Saturday, May 9, 2009

Writing projects ongoing


I need to get back into the habit of updating this blog with progress reports on my own personal writing (even if no one is particularly interested in hearing about it). I find that I am more productive if I am publicly proclaiming what I am doing. It seems to put some pressure on me to actually do something. The magazine is an obvious expression of that: I committed to doing it monthly, told the whole world and, by gods, it comes out monthly. If I had said that it would appear on an "irregular" or "occasional" schedule, as some zines do, there probably wouldn't have been a second issue yet, much less a third and a fourth.


My own writing progress has been generally good, at least in fits and starts, during the past year, but I have a lot of unfinished stuff that needs to start getting finished. I have submitted nothing for publication in ages and have published nothing in two years (last thing was a horror short called "Incarnation" in the long-since-defunct webzine Sinister City). My newer and newest work that I want to see done and out in the world pretty soon is as follows:

1) A short story called "Fracture," a sort of "day that everything changed somehow" type tale, which I prepared for M-Brane publication as a chapbook "extra" to go out with some print-eds of the zine back when I was doing that in-house, but I haven't actually released it. I am considering sending it elsewhere, but just never seem to do it. I think it's done save for maybe another minor revision. It was inspired by a dream that I had in which J had amnesia and couldn't remember anything more recent than his tenth birthday.

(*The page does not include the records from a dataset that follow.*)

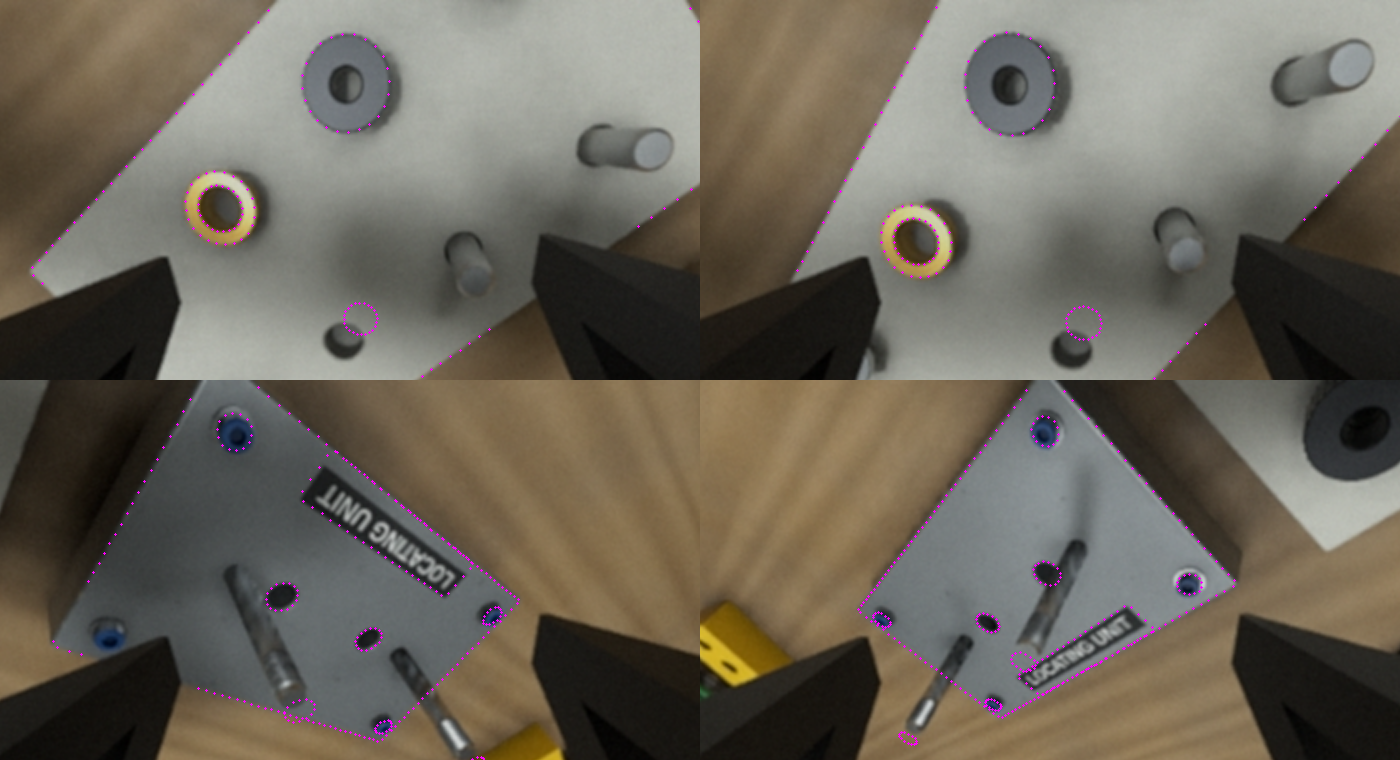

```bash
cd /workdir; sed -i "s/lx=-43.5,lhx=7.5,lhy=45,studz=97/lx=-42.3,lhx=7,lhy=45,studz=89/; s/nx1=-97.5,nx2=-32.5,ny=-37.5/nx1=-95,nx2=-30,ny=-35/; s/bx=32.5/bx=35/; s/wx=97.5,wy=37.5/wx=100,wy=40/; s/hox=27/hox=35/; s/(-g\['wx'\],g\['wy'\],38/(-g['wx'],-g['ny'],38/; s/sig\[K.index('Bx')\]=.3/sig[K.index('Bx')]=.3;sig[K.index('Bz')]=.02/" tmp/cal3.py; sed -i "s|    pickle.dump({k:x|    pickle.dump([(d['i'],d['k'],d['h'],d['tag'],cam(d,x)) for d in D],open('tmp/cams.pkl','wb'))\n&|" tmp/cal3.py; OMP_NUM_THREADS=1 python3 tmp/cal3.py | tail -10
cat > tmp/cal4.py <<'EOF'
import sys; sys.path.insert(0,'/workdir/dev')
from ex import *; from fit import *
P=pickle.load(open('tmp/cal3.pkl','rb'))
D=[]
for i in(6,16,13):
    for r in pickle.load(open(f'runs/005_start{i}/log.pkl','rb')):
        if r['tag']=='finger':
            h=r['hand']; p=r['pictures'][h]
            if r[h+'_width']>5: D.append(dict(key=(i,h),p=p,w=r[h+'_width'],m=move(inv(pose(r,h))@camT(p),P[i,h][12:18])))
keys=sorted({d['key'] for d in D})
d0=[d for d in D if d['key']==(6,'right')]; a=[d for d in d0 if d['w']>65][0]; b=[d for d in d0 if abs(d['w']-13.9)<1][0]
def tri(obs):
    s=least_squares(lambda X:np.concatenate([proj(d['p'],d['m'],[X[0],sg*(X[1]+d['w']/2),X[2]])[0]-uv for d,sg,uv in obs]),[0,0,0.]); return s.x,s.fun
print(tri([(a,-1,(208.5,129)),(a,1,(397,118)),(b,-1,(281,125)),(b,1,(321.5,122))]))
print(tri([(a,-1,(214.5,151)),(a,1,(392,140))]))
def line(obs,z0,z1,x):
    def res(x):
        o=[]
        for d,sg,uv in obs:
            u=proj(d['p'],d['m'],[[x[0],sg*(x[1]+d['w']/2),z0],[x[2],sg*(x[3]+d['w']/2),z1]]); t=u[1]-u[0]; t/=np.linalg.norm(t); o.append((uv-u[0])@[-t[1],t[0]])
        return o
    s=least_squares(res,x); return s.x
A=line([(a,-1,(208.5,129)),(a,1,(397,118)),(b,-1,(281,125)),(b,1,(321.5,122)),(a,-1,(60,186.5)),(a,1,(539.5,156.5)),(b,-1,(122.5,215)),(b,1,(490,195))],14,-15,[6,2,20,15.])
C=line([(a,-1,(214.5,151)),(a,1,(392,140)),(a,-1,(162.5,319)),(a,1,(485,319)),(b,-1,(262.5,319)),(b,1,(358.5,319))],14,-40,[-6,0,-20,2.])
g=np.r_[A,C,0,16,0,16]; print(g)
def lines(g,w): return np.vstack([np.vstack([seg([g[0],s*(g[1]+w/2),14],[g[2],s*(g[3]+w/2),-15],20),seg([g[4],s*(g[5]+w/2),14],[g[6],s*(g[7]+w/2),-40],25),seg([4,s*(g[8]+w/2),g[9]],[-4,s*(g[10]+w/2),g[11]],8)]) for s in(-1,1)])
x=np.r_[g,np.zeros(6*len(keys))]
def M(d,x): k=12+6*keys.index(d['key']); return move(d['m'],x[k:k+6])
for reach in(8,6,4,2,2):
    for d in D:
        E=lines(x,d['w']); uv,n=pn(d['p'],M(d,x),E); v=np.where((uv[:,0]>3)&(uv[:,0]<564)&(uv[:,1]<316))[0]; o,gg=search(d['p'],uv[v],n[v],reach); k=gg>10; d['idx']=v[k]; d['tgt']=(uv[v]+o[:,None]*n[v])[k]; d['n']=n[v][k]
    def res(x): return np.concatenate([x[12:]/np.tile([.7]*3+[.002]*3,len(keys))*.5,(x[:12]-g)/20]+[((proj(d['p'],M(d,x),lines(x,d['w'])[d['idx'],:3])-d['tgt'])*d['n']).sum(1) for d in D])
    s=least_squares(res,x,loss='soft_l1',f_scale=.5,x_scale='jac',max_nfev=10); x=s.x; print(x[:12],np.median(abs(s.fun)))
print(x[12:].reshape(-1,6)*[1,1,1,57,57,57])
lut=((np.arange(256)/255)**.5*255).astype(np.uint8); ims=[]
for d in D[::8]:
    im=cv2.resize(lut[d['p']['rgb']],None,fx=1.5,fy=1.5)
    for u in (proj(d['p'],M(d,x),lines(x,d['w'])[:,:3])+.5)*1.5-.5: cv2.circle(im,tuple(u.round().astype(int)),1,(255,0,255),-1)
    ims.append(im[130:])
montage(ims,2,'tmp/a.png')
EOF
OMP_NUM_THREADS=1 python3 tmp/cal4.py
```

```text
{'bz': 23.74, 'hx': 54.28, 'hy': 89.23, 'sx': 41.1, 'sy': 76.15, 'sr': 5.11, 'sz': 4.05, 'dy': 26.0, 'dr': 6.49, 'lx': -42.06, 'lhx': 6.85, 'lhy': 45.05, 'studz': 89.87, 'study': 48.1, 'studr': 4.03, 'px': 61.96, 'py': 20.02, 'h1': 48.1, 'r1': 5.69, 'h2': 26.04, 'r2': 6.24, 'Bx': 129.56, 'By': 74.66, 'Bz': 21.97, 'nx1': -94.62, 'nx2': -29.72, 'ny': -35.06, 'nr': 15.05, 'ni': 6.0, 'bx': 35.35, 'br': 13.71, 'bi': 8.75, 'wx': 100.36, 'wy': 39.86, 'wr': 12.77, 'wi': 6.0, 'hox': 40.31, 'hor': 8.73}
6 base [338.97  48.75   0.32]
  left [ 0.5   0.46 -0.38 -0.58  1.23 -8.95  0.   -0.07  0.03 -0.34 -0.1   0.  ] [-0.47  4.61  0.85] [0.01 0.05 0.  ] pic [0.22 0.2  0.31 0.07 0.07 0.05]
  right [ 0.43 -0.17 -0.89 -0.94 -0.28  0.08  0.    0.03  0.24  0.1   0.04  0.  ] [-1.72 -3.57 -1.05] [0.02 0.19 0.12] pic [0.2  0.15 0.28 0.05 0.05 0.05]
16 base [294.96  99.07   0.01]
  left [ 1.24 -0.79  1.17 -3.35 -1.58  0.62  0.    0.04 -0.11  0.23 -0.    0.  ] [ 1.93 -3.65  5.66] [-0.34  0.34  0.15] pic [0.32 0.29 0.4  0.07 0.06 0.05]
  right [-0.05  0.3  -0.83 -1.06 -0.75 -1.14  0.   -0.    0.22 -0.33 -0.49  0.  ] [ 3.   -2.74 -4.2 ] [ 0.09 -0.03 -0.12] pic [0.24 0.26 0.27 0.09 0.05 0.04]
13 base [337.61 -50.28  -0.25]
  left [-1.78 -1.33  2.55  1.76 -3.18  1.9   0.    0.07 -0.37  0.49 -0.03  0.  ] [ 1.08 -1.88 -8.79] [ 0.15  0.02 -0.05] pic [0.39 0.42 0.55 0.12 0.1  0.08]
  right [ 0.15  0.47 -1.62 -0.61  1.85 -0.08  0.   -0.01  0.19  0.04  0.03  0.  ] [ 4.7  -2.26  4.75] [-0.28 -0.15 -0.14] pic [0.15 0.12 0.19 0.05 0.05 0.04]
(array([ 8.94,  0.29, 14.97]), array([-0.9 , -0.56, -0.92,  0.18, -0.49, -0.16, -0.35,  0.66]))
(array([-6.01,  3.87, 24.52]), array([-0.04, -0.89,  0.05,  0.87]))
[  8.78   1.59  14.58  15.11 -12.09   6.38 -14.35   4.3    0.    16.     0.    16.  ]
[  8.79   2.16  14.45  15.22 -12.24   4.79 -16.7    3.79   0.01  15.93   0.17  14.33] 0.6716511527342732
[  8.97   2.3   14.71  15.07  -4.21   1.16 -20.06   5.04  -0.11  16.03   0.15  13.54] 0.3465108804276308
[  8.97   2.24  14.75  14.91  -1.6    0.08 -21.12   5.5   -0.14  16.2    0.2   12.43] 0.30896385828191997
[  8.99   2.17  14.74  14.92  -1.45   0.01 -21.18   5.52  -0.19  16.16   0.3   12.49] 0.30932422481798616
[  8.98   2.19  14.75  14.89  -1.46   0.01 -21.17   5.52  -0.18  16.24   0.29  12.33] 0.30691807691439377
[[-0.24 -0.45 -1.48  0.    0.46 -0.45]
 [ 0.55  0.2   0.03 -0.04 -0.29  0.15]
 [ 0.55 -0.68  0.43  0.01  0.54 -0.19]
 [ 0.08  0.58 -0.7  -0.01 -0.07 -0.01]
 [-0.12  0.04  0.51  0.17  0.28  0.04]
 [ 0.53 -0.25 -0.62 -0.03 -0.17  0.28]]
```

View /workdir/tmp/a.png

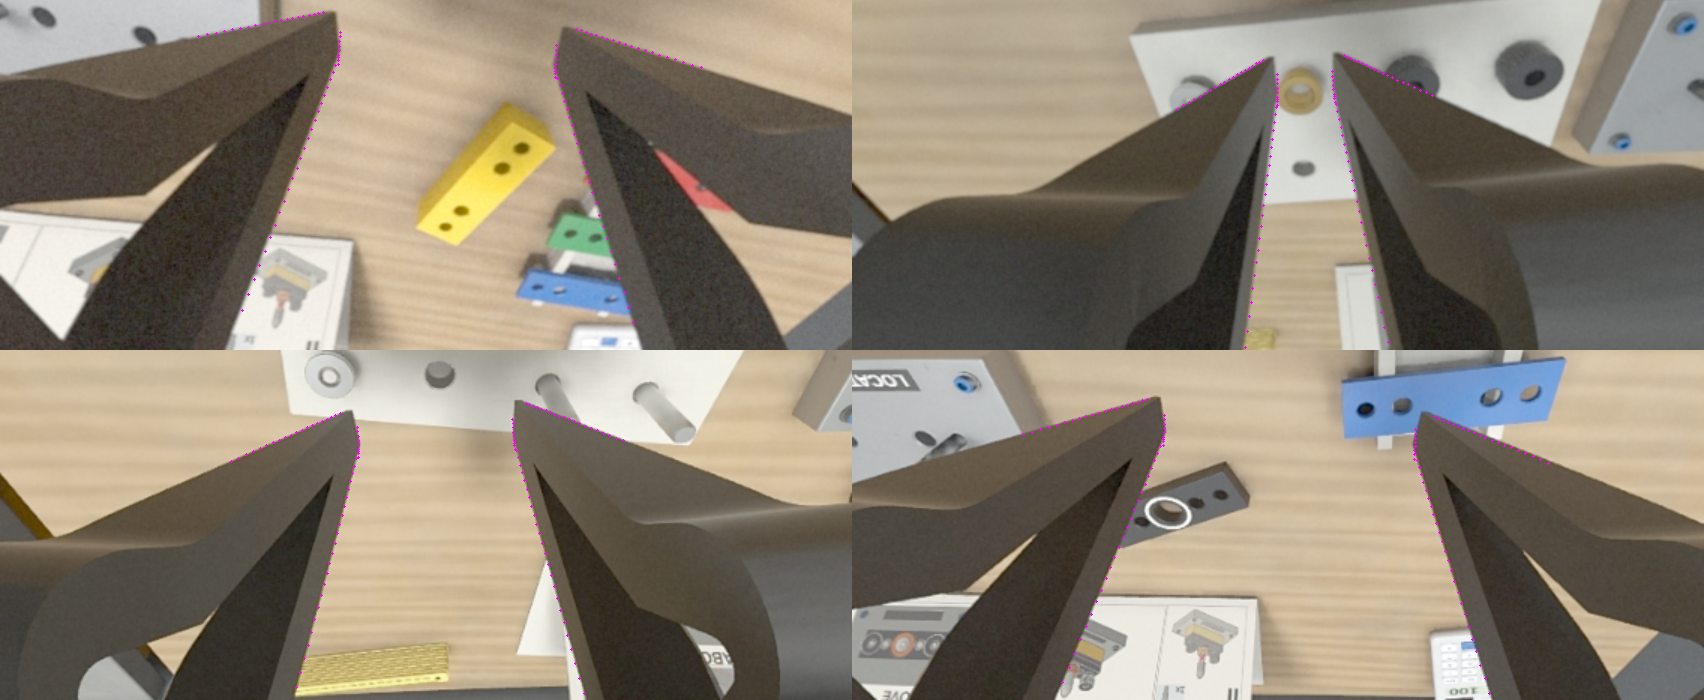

2) A recently-written short story called "The Robbie," an android story set in some strange future. I think this one is basically done, but I might read it over and tweak it some more as with the one above. The problem with it, however, is that it ended up being so balls-out sexually explicit, almost from the first paragraph to the last, that I am not sure if there is a single market that I could send it to. Also, the sex is so integral to it that it really can't be cut out or cranked down that much without defeating the whole thing. It may end up in the "Q" anthology, if I can't find another home for it.

3) A very much unfinished new short story, as yet untitled, which is supposed to be my attempt at a submission for that female pirate anthology that's coming up soon. It's set in the far future and deals with a pirate in space and also, somehow, dark matter lifeforms. Anyway, she's on a big vendetta and tearing up the space-lanes. This one needs completion soon. I think I had a breakthrough on it last night.

4) The fabled novel-in-progress, code-name Neglected Project, which stands at a bit over 60000 words right now, and probably needs at least 30K more. This been slooooow-going the last few months. The first 40K of it sprang into being almost intact in a furious burst of productivity over just a few days last fall. Then it slowed down. I know the entire plot-line from beginning to end, but have been having trouble making myself write some scenes that need to happen. Which makes me think I need to reconsider if they are the right scenes. I skipped ahead in the story from time to time during its writing, so there are big holes that need filling and backfilling one way or another. I need to set a reasonable daily or weekly word-count goal for this one, I think, and then stick to it.

And I guess that's enough for now. I have folders full of files representing dozens of other unfinished projects, but I think these are the ones that I need to stick with and see through to completion and publication.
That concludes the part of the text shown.